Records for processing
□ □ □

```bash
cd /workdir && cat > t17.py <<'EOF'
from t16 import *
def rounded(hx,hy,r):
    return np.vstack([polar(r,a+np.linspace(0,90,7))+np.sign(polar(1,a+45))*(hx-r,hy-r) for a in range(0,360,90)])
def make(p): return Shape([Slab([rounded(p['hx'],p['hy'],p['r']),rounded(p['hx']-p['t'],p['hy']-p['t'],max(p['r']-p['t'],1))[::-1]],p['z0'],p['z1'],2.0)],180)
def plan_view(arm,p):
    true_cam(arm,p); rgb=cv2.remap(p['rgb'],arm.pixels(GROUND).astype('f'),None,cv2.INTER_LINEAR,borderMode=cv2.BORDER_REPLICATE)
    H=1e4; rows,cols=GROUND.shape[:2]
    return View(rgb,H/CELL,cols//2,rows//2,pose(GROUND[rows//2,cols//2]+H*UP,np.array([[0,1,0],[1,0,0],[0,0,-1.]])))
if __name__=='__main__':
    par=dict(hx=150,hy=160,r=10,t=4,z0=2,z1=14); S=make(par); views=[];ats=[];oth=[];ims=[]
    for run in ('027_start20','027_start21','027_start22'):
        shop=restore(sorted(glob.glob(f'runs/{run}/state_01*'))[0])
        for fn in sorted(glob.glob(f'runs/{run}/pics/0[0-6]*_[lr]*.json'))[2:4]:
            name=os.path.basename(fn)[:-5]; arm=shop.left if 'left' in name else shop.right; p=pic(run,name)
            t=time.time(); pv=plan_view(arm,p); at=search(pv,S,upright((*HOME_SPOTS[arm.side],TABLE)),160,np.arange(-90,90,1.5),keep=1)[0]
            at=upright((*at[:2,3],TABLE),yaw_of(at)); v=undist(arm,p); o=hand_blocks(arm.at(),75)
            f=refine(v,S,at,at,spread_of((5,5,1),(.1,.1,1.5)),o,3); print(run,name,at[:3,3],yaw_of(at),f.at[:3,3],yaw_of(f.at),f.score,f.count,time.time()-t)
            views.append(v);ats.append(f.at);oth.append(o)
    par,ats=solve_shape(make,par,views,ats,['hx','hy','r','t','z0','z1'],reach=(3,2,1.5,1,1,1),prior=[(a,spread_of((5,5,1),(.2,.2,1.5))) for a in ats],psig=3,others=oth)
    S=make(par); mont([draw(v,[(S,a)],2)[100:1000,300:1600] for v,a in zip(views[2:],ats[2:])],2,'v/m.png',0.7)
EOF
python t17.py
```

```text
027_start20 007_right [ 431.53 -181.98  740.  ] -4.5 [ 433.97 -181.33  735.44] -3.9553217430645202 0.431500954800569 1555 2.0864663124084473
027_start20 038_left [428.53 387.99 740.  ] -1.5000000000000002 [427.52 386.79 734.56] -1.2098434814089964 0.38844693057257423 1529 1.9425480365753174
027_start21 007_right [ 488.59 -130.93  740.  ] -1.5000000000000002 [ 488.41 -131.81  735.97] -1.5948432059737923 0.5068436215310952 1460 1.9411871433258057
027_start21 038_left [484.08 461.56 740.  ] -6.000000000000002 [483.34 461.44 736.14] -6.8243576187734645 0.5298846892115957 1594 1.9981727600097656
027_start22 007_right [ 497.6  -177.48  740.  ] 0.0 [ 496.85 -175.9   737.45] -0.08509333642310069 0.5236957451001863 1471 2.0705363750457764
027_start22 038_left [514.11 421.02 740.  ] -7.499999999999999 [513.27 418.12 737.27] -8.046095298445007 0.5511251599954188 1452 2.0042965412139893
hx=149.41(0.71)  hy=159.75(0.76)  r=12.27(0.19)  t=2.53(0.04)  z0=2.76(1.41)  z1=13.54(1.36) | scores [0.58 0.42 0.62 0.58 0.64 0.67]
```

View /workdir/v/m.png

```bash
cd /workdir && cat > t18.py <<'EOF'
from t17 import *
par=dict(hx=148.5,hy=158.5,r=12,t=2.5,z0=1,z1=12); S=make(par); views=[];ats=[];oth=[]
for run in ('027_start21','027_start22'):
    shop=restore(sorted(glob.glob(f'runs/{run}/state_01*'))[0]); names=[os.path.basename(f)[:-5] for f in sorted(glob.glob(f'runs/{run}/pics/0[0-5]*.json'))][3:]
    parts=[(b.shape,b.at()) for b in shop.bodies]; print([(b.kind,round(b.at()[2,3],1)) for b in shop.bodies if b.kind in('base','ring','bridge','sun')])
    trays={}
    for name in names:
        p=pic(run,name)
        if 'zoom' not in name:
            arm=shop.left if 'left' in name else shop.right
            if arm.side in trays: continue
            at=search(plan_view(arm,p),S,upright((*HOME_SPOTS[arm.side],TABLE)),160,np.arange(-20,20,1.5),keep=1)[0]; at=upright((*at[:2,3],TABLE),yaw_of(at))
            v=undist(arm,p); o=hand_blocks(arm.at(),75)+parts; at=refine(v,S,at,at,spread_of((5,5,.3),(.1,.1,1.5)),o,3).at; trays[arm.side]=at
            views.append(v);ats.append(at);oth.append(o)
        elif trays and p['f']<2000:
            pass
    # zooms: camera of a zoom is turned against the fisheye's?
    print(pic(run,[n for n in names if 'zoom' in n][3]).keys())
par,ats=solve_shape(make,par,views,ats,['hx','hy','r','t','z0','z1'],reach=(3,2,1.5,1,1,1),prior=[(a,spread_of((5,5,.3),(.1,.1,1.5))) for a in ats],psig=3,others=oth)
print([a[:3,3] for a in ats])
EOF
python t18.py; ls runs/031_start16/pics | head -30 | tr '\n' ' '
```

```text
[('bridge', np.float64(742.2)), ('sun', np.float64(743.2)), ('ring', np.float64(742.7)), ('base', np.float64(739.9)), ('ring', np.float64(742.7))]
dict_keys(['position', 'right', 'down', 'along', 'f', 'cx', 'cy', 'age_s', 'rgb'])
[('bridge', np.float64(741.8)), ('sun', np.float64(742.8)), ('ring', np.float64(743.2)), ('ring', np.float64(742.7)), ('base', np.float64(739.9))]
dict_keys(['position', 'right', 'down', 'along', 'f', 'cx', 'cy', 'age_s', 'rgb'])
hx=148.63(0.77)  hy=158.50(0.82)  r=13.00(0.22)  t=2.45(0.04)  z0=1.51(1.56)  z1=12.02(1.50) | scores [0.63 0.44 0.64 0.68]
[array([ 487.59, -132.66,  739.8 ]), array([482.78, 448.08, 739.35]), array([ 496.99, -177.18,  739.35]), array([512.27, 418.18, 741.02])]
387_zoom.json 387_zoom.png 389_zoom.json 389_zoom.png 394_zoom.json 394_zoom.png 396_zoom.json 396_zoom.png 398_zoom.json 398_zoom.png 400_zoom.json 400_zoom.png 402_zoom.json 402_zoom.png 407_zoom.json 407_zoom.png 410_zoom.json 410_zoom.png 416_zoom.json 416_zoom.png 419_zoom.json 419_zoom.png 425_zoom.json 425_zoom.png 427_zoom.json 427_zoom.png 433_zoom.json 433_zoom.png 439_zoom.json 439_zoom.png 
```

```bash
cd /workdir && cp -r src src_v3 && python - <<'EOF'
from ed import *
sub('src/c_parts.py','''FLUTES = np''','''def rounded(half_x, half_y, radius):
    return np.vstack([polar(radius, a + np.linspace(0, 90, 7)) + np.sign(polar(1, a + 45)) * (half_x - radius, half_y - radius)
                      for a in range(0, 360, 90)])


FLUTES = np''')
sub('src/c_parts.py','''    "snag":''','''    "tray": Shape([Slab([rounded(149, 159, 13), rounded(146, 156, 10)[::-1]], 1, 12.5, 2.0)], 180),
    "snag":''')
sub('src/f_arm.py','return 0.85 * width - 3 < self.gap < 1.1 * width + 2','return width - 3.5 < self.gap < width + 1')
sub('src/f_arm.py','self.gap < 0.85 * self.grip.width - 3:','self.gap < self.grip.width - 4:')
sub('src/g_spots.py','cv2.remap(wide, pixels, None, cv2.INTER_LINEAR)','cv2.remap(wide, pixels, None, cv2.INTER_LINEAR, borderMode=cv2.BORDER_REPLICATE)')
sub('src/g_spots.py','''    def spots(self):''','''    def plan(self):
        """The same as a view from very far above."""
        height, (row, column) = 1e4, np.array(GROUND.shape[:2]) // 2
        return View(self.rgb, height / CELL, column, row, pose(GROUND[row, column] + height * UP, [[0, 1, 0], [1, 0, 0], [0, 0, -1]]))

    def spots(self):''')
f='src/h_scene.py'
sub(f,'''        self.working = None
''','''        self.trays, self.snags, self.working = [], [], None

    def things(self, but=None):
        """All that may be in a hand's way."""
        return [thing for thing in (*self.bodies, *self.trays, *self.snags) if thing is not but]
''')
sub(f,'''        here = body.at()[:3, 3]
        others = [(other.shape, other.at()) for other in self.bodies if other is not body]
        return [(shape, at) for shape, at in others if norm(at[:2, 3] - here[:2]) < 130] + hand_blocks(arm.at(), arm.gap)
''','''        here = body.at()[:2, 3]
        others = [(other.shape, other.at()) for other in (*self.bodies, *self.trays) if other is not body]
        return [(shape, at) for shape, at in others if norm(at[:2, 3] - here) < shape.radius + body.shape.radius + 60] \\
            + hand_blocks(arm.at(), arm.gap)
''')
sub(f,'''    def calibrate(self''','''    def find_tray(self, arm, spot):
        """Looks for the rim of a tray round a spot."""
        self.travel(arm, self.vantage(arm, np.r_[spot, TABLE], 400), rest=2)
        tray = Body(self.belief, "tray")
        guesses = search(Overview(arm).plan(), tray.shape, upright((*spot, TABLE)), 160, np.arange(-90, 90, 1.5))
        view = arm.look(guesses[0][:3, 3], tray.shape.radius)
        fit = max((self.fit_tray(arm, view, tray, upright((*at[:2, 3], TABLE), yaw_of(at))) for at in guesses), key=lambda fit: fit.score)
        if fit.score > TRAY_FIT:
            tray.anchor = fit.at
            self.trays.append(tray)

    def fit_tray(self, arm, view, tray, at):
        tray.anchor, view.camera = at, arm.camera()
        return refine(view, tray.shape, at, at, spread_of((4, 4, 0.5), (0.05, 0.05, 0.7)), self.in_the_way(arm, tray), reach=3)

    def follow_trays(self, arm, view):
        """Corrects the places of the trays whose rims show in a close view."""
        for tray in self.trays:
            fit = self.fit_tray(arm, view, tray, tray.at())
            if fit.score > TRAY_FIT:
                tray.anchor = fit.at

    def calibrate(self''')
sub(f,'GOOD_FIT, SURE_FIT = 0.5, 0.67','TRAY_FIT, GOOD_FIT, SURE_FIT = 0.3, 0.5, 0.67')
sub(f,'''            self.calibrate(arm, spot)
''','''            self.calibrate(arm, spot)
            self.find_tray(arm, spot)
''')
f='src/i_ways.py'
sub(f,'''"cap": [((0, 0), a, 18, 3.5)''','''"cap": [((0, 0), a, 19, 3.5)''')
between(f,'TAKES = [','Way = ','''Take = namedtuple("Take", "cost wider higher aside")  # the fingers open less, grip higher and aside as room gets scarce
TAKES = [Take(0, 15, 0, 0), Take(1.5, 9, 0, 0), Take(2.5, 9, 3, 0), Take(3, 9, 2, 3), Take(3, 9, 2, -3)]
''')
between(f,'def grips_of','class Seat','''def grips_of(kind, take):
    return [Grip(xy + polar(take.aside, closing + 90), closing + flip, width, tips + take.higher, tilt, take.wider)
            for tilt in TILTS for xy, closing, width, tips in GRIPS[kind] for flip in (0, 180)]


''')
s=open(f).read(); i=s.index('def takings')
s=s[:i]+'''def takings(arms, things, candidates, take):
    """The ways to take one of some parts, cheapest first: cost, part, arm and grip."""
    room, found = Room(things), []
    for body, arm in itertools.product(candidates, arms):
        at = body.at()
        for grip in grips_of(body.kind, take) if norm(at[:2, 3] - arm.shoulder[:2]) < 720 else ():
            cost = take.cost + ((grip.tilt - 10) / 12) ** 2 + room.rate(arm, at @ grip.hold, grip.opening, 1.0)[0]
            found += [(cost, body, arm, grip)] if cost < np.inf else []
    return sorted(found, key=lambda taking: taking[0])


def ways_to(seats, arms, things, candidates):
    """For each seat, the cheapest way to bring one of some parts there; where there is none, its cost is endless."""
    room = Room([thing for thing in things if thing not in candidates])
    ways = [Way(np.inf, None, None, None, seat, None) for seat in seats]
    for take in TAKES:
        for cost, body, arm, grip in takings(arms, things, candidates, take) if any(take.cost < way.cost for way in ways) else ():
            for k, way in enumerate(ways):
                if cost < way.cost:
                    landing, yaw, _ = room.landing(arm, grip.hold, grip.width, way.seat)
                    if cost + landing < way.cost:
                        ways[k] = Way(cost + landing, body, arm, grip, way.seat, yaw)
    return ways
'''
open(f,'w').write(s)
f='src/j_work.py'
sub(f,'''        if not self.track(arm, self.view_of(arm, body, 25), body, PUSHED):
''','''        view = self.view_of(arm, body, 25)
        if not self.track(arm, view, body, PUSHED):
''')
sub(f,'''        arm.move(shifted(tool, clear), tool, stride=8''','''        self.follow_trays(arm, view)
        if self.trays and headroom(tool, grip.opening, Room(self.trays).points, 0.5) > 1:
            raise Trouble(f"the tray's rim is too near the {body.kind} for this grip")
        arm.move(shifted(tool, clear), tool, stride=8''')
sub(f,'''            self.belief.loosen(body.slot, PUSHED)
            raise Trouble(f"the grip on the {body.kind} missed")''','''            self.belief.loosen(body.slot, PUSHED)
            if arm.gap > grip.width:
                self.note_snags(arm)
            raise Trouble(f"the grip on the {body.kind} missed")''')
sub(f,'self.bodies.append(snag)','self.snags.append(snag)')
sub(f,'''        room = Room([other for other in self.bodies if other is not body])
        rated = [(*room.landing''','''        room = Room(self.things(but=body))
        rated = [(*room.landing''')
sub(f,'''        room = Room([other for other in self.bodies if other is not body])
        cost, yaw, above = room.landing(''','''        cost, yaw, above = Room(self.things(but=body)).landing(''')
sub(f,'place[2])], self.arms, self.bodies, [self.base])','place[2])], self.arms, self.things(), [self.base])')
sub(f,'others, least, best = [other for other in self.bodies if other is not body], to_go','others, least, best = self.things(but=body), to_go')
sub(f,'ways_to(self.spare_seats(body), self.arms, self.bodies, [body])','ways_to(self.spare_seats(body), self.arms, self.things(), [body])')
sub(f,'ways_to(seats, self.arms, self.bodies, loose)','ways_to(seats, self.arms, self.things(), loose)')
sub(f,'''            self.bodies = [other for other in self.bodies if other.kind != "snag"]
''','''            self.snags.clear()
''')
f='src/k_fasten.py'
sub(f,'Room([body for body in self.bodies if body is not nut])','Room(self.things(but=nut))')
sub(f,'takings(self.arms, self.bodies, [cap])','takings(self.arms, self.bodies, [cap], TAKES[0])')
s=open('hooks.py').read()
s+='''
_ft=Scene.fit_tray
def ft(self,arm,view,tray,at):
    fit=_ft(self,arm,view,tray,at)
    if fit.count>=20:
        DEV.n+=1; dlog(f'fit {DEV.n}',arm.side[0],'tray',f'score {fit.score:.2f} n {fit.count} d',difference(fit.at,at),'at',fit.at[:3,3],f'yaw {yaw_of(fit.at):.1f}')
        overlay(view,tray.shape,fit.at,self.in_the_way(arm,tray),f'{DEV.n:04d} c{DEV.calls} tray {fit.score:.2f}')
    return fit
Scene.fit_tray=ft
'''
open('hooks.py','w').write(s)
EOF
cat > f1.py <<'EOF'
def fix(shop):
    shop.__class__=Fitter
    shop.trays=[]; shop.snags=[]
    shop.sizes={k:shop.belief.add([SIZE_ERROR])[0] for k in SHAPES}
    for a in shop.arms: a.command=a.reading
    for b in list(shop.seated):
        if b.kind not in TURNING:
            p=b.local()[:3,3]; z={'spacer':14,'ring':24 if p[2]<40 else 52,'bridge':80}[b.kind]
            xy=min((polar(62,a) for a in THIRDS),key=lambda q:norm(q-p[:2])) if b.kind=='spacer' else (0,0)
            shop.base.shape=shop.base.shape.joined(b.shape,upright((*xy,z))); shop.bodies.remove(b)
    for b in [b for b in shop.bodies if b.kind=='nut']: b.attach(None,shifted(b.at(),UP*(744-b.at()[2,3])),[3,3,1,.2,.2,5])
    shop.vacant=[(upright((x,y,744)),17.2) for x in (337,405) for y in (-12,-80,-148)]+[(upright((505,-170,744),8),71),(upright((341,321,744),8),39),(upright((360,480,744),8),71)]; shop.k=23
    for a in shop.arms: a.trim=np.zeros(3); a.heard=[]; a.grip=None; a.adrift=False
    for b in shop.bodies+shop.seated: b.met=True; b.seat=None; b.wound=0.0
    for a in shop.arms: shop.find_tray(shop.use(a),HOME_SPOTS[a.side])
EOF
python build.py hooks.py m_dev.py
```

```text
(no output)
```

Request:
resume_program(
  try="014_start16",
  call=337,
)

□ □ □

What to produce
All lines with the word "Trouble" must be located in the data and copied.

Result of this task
            raise Trouble(f"the tray's rim is too near the {body.kind} for this grip")
            raise Trouble(f"the grip on the {body.kind} missed")''','''            self.belief.loosen(body.slot, PUSHED)
            raise Trouble(f"the grip on the {body.kind} missed")''')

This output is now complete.